Mexican-made whiskey continued to find solid representation in U.S. bars and even promoted its duty free status as Bourbon. In 1948 and 1949, Waterfill & Frazier’s D.W. Distillery sold 6,000 barrels legally to the United States, while its neighbour, D.M. Distillery, aggressively advertised in American newspapers.

From a 1951 Juarez Whiskey newspaper ad: “Only the finest grains of wheat and corn, carefully milled and blended, are skillfully distilled and slowly aged to bring you the finest Kentucky-type Bourbon.”

Meanwhile, U.S. whiskey makers were finally building market share after Prohibition and World War II.

In the early 1960s, Pappy Van Winkle engaged the Dowlings in a series of correspondence urging them to discontinue the use of Bourbon in their labelling.

The Dowlings signed an agreement to ceased and desist labelling Bourbon. But when D.W. Distillery announced a $1-million expansion to its Juarez operation in early 1960s, the company still referred to its whiskey as Bourbon.

Nonetheless, the Juarez whiskey enthusiasm slowly dissipated and U.S. law sought to cripple Mexican Bourbon.

In 1965, the United States decreased the amount of whiskey people could bring across the border from one gallon to one quart. Duty taxes were also imposed and in 1971, Texas legislature created a mixed beverage permit that allowed liquor sales by the drink. The Dowlings had their distillery, and its new owners, the Mascarenes family, moved from whiskey to neutral grain spirits.
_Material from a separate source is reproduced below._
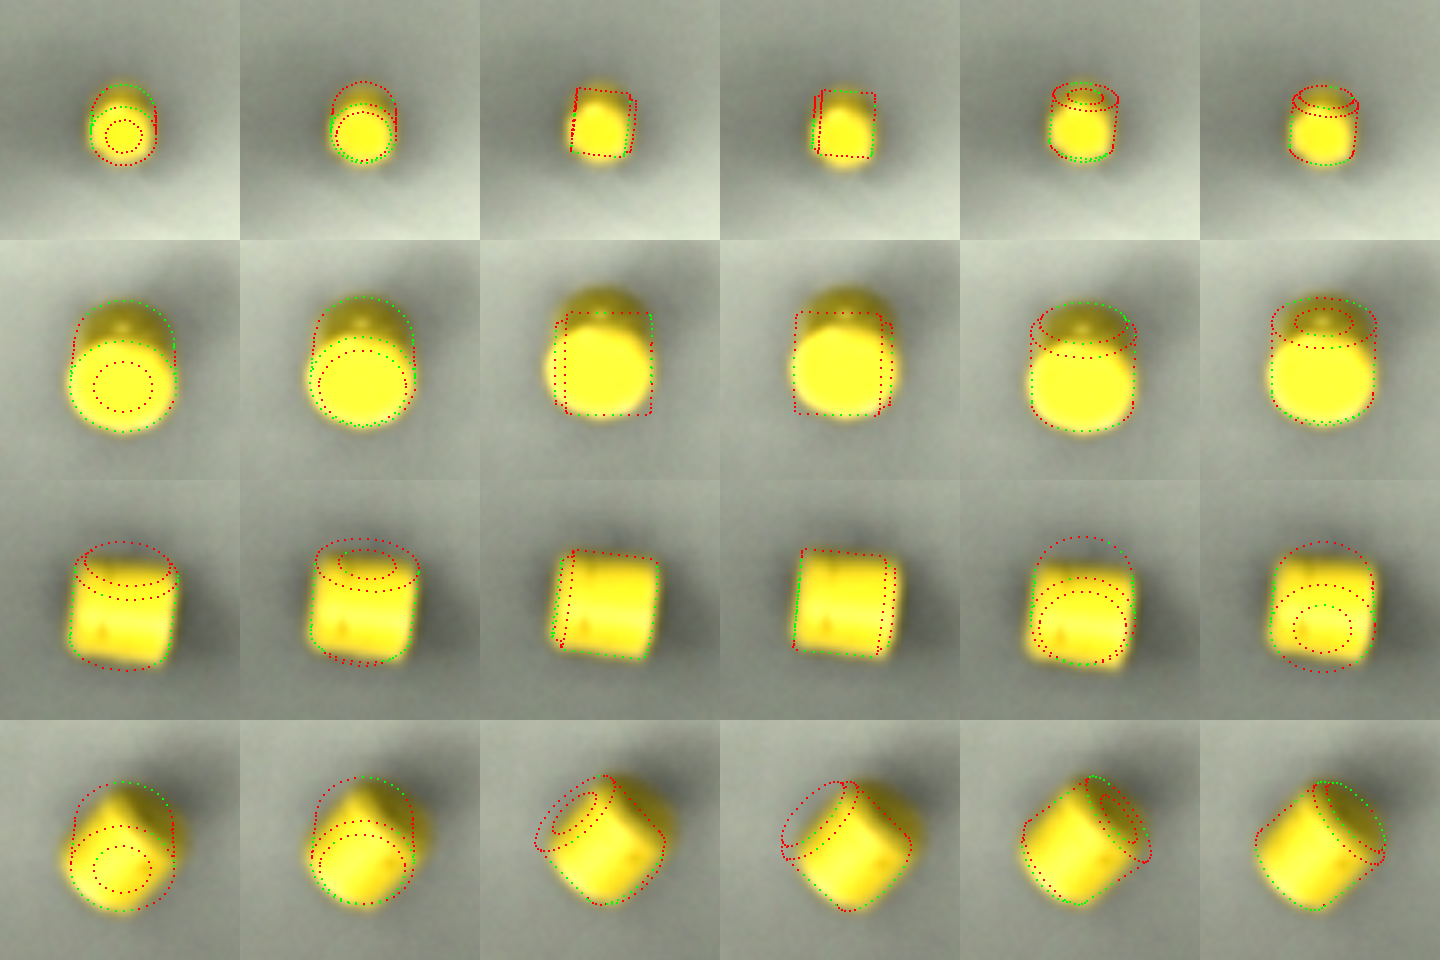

Today, Juarez is known for tequila production and the once-famous bars have become victims to Drug Cartel violence.

As for the whiskey distilleries, they are shells of their former selves. D.M. and D.W. whiskeys appear on eBay from time to time, but they are largely forgotten. Mexicans want to talk tequila or Mescal, not whiskey, and the Cartel violence keeps historians from thoroughly investigating the distilleries.

But, for a solid 30 year run, Juarez whiskey supplied the United States.